Track the Dead by Sarah Zammit Munro

Track the Dead by Sarah Zammit Munro

She knew what she was getting herself into. She always did. Into the black, into the dark unknown, unfathomed by all who see the light. A mind capable of standing out in the crowd, a deep crimson stain growing, eating the body alive, the monster that reflects the inner self. Sometimes it takes over and there’s nothing you can do about it.

The train was coming.

The station was a barren space, her footsteps echoing alongside the tracks. She wore a pair of chunky boots, covered in the dirt that was left behind from her past mission. The spikes protruding from them disguised their intended use well. It would only take the click of a heel to send one flying. It was an accomplishment to have plucked out two eyes at once, in less than five seconds, not even blinking. It was like crossing off a to-do list, except it was not simply like getting from one place to another – it was more like getting a soul from one realm to another, wherever that might be.

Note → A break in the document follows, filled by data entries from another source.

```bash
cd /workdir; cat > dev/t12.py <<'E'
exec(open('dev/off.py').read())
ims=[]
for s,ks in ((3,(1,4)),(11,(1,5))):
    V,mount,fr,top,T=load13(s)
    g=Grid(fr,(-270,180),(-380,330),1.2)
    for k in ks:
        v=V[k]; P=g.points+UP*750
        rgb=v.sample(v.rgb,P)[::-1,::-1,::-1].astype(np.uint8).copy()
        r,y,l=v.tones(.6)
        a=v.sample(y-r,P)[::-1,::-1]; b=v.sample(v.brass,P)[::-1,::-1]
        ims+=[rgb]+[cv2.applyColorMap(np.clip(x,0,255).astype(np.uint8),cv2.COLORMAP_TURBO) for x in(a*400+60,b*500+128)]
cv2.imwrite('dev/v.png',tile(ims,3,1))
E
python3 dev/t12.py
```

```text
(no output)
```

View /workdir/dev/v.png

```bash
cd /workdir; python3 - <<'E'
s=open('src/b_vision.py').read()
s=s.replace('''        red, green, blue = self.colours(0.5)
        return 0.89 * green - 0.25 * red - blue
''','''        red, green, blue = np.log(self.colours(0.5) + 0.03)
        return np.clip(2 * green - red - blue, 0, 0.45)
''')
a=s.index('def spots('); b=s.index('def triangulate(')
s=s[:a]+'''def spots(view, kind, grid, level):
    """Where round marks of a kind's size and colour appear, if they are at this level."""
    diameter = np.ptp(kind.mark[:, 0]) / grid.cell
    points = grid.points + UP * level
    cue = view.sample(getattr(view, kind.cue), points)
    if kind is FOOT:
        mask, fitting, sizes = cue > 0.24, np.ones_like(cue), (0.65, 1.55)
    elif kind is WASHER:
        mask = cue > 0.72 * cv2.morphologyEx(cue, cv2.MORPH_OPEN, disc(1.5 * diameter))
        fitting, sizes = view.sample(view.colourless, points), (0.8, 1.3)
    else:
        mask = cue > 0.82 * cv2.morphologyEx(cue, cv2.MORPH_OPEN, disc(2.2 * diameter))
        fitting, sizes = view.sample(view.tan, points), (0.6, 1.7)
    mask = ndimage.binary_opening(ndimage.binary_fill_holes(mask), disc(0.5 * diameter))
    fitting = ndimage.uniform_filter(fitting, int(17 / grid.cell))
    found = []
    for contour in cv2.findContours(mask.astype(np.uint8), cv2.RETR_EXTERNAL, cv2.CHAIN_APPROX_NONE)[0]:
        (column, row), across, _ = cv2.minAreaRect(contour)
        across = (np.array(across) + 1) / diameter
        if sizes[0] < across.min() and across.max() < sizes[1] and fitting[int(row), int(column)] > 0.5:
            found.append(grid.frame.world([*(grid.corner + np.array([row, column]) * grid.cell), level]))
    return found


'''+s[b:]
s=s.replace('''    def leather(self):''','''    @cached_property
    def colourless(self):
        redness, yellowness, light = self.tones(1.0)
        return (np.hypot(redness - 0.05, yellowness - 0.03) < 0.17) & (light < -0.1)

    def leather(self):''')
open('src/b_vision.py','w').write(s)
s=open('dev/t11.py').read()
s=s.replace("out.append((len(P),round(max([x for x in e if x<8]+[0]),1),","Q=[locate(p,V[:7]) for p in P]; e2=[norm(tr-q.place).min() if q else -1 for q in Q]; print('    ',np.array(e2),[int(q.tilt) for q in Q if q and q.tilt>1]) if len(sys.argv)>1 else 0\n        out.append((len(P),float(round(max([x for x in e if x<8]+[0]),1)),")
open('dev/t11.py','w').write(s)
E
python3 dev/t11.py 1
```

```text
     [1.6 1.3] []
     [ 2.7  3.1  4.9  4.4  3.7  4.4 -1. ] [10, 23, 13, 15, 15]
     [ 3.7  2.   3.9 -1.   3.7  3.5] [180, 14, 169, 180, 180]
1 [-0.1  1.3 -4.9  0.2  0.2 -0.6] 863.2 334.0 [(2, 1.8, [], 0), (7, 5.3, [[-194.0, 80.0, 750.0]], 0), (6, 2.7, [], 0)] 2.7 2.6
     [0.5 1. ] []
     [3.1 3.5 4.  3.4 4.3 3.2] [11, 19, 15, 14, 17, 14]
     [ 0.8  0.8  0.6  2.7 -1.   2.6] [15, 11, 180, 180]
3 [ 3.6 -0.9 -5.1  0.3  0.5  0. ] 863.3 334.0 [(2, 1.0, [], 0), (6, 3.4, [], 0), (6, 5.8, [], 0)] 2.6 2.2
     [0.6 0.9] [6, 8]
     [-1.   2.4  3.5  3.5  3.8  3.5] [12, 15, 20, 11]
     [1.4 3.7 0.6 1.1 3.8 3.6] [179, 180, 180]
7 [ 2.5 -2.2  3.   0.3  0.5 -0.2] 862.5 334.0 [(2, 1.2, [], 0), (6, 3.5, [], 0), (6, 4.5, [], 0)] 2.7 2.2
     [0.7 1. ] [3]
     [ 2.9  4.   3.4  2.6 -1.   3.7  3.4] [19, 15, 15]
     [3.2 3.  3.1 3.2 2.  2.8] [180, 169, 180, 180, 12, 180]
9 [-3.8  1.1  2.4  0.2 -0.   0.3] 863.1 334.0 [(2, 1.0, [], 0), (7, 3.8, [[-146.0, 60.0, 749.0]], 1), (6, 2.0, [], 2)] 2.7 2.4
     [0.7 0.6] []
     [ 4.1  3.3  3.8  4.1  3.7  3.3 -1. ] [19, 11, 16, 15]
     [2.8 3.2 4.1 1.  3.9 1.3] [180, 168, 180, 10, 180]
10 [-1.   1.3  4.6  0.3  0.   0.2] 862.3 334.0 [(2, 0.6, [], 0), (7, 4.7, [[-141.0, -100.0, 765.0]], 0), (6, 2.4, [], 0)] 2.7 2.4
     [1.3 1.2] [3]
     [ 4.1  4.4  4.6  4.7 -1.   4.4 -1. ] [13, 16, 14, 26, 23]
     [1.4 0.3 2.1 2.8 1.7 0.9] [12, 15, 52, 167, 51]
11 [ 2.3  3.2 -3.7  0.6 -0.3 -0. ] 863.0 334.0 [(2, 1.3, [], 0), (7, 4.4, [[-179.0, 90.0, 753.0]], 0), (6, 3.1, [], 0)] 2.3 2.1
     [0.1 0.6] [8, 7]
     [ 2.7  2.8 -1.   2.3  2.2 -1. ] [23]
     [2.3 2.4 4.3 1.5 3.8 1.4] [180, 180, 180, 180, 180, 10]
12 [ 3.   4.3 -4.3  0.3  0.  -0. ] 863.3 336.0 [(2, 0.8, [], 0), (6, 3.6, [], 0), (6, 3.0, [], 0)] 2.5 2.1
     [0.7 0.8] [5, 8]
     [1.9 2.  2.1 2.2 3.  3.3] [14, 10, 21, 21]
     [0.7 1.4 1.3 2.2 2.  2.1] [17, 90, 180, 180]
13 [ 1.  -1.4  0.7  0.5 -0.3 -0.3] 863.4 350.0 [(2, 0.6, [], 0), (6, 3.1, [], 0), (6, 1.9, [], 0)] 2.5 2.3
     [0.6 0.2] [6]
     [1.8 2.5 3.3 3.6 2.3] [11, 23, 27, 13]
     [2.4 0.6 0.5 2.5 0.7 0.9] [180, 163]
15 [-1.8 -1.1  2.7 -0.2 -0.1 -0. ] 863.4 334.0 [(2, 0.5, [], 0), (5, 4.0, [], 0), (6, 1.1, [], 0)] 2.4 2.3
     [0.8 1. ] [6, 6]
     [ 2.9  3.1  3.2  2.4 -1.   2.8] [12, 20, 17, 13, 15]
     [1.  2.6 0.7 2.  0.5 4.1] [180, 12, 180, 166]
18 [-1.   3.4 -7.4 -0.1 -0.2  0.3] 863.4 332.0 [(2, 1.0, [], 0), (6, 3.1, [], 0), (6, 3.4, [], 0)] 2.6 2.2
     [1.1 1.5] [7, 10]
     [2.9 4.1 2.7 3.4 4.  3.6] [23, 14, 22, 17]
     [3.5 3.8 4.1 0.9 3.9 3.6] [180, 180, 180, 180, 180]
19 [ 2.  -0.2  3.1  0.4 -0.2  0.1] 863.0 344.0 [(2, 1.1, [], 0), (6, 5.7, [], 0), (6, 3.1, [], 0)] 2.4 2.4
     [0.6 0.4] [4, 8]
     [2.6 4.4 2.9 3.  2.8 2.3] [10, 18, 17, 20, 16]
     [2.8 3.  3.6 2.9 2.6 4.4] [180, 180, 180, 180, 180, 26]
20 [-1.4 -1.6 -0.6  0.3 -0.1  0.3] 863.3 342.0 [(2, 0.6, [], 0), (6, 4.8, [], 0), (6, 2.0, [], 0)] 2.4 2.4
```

It was life. It was about making a living. She never thought that she would resort to this. Blood was merely a red consequential colour, nothing more, nothing less. Incapable? Unable? Such words didn’t exist. Darkness is found in everyone, she thought, but some hide it better than others. It takes a specific memory, experience, or harmful event to trigger the pain, exposing it. ‘Assassin’ might be too harsh of a word to describe her line of work. It was a rather odd kind of profession.

It was almost like social work. Her lonely chuckle echoed in the eerie station. She was helping society through her contribution, she thought. Dealing with her anger whilst purging humanity from people who are inherently evil was a win-win situation in her bloodshot eyes. She was merely accomplishing what others were too scared to attempt.

She snapped herself back to reality. She was still at the station. The train was still coming.

She could feel the tension in the air rising as she waited. He would appear any time now, and he’d better come soon – she needed to act quickly.

A voice. She turned her head sharply and her long black ponytail followed. It was him. The memories flooded back and she remembered hands; hands creeping up mercilessly, and a helpless body, stiff and paralysed. She shuddered and hatred started boiling up inside of her. He would pay. All men would pay for dehumanising her and reducing her down to body parts. He would soon find out what that was like.

Her fox-like ears kept track of his every movement. She was good at hiding – after all, she had spent her whole life hiding from the world.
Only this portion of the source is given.